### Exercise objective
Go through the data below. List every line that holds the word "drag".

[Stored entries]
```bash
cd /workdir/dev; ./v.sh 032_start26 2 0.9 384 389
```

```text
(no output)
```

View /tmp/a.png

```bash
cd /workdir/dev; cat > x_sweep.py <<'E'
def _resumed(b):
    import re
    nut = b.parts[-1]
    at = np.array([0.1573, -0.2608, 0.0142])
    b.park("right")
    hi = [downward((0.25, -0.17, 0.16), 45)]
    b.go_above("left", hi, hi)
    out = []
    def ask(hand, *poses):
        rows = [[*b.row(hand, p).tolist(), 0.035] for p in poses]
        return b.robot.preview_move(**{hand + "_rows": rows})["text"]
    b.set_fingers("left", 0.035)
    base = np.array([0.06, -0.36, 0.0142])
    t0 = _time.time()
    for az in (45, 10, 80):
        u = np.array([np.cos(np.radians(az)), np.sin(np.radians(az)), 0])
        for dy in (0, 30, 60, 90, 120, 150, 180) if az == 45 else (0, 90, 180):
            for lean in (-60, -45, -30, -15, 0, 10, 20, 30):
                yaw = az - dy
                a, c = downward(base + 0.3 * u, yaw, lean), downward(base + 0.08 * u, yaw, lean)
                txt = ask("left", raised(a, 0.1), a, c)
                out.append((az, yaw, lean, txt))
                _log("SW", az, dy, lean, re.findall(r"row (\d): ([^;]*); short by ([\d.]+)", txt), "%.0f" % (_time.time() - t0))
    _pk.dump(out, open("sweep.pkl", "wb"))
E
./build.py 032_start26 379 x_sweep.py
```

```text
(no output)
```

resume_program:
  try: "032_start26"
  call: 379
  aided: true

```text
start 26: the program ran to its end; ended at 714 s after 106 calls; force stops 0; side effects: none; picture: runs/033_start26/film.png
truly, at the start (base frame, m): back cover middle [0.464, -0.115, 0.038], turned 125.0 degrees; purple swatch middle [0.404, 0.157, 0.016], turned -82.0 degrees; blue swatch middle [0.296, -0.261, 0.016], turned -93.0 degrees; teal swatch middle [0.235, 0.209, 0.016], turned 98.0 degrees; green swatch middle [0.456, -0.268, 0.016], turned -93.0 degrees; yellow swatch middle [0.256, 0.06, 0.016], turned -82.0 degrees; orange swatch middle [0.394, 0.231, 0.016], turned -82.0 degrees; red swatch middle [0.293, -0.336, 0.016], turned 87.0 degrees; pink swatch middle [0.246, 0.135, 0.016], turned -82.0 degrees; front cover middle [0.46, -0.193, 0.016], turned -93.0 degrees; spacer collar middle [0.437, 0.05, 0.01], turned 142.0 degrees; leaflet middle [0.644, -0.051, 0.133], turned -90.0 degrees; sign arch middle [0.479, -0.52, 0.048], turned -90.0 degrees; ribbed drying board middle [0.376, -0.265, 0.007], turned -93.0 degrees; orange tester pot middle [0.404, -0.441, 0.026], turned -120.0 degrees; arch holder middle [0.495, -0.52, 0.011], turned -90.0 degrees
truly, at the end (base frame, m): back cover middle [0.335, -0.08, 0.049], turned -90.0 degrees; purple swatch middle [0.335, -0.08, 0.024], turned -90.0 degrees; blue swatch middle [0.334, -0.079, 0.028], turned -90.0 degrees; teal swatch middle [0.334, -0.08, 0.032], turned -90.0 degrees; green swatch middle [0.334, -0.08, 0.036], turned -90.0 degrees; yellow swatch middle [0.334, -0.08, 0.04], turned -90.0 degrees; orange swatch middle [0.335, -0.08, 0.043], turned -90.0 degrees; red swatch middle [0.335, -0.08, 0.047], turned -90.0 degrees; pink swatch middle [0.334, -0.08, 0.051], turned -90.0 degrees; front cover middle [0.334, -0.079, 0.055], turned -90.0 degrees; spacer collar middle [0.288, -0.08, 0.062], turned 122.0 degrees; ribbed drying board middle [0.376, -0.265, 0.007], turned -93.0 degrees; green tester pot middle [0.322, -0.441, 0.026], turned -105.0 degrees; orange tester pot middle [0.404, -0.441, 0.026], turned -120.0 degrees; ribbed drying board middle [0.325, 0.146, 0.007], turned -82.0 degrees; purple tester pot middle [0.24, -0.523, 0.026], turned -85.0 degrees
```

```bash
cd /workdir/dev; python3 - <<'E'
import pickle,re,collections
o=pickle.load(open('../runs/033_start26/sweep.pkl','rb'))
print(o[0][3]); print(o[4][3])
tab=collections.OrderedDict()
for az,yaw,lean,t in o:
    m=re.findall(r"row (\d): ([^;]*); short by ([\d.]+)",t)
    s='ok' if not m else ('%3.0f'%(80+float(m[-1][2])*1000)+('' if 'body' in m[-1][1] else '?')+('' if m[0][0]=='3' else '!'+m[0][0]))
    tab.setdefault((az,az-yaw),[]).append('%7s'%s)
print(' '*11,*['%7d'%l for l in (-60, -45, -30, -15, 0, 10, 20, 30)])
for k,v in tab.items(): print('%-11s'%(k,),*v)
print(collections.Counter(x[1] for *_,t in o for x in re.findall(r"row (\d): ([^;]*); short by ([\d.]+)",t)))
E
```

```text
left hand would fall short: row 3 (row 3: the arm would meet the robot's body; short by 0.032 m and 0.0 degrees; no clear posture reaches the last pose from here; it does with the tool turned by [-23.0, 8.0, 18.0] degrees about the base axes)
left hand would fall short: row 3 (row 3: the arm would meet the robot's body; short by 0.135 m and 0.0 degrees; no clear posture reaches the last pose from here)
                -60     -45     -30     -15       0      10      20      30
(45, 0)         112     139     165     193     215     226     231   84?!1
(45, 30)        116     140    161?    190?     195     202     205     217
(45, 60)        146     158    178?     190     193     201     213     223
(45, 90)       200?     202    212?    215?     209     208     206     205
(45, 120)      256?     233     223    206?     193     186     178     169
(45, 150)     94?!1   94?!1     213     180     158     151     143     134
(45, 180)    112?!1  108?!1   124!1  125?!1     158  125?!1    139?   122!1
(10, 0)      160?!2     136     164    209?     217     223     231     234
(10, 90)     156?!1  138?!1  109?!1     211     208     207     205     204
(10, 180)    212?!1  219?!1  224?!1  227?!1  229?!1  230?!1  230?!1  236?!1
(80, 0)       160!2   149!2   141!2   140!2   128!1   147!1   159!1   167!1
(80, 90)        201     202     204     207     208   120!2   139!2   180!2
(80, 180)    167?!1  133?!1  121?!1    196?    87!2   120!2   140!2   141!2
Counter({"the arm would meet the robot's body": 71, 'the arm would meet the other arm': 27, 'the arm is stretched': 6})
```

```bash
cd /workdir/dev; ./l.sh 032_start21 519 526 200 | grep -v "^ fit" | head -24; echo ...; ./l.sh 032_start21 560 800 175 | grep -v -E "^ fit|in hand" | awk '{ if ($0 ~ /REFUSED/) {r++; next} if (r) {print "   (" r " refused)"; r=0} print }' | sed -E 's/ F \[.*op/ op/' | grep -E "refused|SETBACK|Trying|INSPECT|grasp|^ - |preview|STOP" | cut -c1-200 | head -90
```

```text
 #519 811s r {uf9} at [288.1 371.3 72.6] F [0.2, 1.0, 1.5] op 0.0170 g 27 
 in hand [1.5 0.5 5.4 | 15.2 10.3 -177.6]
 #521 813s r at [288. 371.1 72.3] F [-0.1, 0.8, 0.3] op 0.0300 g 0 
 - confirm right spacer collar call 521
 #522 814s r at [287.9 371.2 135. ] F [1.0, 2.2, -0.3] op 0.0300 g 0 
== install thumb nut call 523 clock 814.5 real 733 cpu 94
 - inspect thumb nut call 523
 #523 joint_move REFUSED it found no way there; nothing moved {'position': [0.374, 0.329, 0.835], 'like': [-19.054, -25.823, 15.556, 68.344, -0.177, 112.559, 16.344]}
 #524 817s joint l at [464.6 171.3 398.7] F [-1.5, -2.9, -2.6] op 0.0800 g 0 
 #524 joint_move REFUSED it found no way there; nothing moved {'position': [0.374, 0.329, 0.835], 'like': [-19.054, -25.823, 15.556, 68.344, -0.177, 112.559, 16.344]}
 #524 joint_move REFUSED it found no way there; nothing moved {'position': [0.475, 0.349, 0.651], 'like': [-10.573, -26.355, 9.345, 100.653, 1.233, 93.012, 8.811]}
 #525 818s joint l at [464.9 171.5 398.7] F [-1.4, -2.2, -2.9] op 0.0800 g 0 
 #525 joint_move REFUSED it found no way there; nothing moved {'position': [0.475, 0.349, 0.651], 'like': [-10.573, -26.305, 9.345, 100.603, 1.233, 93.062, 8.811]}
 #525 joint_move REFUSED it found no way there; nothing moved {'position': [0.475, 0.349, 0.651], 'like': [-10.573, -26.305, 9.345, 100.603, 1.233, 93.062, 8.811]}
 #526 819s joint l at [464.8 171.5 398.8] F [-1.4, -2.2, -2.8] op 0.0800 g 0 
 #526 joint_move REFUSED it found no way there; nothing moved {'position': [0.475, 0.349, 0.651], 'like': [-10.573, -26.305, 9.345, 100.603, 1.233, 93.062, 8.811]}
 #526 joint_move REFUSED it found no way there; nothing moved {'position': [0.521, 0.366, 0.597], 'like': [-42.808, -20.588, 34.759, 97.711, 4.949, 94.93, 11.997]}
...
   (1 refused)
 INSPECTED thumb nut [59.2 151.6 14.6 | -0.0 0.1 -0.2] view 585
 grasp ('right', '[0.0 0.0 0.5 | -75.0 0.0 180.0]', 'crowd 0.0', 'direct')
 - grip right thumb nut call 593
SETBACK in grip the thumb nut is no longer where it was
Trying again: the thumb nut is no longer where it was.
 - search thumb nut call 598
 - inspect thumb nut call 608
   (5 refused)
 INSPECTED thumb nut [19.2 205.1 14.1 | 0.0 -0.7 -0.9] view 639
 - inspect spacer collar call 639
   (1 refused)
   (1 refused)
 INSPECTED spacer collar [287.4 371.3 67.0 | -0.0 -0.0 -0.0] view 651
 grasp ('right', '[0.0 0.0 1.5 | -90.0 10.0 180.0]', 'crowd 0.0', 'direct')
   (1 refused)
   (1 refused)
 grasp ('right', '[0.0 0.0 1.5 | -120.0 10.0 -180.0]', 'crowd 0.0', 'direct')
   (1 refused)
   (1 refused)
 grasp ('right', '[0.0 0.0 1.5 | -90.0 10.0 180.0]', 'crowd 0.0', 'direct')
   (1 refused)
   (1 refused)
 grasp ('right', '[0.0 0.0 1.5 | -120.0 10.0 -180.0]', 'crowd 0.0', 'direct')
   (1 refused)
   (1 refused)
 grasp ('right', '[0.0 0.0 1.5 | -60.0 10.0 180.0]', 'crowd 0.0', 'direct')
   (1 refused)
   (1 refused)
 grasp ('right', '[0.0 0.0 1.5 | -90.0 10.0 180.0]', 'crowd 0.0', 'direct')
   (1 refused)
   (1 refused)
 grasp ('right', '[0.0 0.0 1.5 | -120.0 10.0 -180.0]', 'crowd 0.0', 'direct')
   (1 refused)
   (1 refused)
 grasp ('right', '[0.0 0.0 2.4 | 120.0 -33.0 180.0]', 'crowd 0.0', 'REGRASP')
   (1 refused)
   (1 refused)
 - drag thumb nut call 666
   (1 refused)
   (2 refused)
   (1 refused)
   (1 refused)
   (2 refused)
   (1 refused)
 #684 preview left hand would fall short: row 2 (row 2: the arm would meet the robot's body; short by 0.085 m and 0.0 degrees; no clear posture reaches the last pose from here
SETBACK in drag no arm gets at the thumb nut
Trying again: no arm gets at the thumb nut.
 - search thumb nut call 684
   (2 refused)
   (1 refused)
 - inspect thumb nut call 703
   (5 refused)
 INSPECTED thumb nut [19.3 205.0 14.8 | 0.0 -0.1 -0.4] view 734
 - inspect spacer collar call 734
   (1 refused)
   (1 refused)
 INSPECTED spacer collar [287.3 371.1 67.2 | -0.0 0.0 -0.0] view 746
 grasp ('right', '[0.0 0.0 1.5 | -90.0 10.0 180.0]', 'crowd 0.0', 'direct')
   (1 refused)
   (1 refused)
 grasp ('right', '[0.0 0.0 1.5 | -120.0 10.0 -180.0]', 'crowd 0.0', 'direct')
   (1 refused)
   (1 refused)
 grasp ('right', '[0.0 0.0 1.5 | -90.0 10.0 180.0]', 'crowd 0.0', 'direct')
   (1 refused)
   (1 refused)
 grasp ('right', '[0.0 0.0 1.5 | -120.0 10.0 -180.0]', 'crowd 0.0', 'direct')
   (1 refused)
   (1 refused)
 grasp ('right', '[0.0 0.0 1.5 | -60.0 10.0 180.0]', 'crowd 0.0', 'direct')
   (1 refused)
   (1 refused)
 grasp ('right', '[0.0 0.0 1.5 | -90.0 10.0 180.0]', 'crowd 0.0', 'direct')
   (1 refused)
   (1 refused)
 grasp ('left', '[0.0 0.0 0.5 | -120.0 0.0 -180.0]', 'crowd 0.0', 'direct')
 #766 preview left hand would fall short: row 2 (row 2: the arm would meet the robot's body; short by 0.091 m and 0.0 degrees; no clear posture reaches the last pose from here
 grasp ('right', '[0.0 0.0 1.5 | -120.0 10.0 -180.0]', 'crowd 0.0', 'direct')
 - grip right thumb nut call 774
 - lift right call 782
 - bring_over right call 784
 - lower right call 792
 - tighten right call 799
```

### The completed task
 - drag thumb nut call 666
SETBACK in drag no arm gets at the thumb nut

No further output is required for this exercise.